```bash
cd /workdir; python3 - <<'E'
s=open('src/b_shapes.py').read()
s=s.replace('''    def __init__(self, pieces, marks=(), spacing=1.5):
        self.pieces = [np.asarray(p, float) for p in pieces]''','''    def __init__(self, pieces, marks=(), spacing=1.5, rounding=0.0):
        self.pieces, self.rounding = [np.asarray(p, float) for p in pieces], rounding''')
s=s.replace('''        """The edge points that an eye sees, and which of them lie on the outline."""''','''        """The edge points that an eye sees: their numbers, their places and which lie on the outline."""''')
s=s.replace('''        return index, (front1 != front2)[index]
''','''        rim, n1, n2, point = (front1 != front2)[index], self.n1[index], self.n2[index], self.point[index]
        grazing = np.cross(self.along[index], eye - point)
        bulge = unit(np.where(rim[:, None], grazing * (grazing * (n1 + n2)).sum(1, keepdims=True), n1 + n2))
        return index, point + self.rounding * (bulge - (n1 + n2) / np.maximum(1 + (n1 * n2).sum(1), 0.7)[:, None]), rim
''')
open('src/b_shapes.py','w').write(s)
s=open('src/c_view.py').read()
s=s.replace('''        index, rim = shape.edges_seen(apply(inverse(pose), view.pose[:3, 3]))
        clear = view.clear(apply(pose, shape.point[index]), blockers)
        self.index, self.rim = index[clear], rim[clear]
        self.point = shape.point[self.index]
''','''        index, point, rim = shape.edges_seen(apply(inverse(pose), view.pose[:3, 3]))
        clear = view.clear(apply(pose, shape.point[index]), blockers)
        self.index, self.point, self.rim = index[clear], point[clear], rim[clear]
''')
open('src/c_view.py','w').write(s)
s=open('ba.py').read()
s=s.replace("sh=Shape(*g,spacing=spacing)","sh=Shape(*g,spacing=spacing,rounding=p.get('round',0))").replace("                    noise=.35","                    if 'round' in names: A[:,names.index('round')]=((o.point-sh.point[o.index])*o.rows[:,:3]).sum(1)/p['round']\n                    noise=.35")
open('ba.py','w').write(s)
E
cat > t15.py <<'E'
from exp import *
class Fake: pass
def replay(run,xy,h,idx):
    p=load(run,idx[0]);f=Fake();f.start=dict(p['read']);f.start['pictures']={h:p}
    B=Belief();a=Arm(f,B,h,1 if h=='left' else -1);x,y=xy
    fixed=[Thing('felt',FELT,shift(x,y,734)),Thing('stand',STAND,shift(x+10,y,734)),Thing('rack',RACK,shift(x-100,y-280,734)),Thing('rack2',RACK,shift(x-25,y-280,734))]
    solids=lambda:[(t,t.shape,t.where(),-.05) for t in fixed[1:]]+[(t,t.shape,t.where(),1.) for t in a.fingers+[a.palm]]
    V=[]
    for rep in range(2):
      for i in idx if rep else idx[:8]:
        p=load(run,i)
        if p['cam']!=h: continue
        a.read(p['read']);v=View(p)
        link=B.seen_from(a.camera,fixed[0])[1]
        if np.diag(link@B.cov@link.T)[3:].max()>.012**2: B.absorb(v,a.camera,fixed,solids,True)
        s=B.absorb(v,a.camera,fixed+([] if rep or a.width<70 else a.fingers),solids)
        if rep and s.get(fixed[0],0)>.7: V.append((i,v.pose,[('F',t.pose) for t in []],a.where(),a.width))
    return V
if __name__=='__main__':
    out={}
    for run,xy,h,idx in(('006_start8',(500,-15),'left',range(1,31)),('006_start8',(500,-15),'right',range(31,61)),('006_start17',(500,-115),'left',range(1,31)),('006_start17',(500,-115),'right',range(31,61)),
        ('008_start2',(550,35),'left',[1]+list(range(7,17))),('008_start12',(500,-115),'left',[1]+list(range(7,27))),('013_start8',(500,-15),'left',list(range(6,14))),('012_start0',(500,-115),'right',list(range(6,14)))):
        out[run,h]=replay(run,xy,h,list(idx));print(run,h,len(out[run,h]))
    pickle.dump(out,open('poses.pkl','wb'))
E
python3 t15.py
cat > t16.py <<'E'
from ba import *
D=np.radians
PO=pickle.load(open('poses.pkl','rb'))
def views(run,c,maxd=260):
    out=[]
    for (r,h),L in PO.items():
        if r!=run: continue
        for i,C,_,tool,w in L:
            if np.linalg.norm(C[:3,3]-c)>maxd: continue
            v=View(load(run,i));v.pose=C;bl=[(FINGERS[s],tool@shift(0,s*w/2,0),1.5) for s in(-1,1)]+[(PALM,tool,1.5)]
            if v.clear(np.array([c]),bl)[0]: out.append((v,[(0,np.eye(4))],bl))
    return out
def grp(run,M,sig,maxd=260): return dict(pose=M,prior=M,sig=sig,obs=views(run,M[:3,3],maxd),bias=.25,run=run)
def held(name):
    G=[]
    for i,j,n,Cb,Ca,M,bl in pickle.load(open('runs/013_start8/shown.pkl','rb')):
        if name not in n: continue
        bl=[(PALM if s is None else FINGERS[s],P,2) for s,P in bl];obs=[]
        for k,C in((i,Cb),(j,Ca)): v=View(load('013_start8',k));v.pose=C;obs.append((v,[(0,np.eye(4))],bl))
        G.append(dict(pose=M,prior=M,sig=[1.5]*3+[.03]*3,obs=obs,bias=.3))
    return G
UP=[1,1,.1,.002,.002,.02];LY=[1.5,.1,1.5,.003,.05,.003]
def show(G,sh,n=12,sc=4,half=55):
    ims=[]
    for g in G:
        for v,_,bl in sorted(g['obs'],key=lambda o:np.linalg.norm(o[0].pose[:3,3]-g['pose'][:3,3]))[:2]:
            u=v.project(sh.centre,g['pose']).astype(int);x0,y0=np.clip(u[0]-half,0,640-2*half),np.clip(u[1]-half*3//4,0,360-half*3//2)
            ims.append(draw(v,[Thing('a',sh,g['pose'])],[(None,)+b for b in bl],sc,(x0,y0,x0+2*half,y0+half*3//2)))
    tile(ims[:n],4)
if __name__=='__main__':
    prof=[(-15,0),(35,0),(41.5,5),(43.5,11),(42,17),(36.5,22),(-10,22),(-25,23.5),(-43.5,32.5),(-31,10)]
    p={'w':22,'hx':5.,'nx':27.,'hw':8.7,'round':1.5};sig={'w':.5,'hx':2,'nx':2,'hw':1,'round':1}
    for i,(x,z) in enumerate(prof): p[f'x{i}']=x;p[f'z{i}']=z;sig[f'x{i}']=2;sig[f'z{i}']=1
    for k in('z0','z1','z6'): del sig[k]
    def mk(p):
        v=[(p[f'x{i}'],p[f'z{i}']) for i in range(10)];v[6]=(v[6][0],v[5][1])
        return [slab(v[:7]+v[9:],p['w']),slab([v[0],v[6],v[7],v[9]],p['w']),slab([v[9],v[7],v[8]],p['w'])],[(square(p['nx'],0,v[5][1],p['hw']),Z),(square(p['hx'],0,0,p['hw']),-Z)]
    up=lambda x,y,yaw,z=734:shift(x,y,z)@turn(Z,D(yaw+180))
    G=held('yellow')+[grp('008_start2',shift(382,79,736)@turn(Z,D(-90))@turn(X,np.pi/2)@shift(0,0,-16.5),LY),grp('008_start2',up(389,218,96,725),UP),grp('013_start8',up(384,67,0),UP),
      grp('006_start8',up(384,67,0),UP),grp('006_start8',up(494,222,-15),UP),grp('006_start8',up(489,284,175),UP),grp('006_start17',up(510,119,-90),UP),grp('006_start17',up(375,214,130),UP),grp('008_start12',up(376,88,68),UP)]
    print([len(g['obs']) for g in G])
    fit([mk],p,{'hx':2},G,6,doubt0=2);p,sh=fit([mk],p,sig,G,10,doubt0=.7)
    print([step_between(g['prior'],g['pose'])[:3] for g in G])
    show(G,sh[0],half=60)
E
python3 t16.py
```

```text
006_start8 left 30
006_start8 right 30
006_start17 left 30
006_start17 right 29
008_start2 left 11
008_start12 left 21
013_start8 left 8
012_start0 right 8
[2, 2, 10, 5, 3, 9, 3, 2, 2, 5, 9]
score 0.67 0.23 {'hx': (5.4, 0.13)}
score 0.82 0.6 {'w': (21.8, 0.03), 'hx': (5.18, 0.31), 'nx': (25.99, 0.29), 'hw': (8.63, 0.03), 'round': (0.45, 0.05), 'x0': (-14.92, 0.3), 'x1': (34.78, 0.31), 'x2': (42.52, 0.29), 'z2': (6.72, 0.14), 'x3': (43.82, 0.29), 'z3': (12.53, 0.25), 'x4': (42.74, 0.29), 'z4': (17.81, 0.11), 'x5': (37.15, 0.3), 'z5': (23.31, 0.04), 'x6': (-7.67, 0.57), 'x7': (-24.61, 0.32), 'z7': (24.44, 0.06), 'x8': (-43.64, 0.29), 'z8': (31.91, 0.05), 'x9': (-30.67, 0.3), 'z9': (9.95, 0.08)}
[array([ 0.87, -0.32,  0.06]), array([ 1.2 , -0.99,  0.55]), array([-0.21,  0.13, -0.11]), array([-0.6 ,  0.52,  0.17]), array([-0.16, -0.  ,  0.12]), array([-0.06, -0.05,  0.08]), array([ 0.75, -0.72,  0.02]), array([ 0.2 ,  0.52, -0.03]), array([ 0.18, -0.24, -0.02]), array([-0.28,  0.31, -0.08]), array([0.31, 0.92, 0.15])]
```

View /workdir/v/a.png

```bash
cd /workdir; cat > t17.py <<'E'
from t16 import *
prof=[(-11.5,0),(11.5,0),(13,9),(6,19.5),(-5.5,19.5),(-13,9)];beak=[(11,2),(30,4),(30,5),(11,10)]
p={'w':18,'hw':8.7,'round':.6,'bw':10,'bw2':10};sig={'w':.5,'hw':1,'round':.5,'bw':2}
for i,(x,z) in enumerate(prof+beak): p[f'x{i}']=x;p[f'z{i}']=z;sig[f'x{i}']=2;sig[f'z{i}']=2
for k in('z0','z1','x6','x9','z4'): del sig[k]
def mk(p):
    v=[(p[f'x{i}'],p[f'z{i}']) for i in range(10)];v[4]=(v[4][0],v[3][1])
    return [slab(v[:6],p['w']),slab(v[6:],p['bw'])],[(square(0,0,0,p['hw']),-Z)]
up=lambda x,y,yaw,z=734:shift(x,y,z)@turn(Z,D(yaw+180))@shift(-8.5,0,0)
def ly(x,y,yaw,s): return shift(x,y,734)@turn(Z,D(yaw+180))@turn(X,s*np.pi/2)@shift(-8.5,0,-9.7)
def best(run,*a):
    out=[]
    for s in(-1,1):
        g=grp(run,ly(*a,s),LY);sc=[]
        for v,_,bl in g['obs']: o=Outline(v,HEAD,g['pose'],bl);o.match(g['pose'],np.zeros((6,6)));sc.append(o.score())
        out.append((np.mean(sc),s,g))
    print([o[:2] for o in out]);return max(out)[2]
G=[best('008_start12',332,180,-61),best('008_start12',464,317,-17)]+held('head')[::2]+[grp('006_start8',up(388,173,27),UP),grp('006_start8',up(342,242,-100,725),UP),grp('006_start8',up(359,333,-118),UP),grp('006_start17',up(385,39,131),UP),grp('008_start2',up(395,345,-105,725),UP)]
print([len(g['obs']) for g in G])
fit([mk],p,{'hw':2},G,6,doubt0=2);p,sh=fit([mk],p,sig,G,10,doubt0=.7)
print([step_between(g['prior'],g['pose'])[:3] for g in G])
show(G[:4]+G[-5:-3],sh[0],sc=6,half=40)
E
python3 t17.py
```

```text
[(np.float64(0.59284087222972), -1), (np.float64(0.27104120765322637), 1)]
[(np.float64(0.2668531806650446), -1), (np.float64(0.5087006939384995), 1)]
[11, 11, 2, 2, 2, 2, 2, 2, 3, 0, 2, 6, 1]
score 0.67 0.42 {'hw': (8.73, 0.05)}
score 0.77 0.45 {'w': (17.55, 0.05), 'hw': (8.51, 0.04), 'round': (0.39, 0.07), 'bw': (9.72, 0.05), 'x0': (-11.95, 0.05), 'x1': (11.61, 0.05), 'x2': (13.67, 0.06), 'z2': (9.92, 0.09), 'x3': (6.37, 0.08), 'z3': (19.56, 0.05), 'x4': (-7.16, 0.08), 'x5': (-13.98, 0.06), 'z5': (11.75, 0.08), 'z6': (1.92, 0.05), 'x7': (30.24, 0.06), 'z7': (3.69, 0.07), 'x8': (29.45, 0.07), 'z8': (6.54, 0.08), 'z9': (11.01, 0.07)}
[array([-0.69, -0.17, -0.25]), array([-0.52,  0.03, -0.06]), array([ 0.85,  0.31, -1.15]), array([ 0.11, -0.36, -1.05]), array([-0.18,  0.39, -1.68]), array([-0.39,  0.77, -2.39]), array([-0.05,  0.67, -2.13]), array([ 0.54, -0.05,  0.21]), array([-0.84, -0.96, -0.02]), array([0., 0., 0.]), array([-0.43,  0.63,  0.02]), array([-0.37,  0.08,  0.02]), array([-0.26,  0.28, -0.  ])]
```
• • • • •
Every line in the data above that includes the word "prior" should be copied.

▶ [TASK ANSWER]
def grp(run,M,sig,maxd=260): return dict(pose=M,prior=M,sig=sig,obs=views(run,M[:3,3],maxd),bias=.25,run=run)
        G.append(dict(pose=M,prior=M,sig=[1.5]*3+[.03]*3,obs=obs,bias=.3))
    print([step_between(g['prior'],g['pose'])[:3] for g in G])
print([step_between(g['prior'],g['pose'])[:3] for g in G])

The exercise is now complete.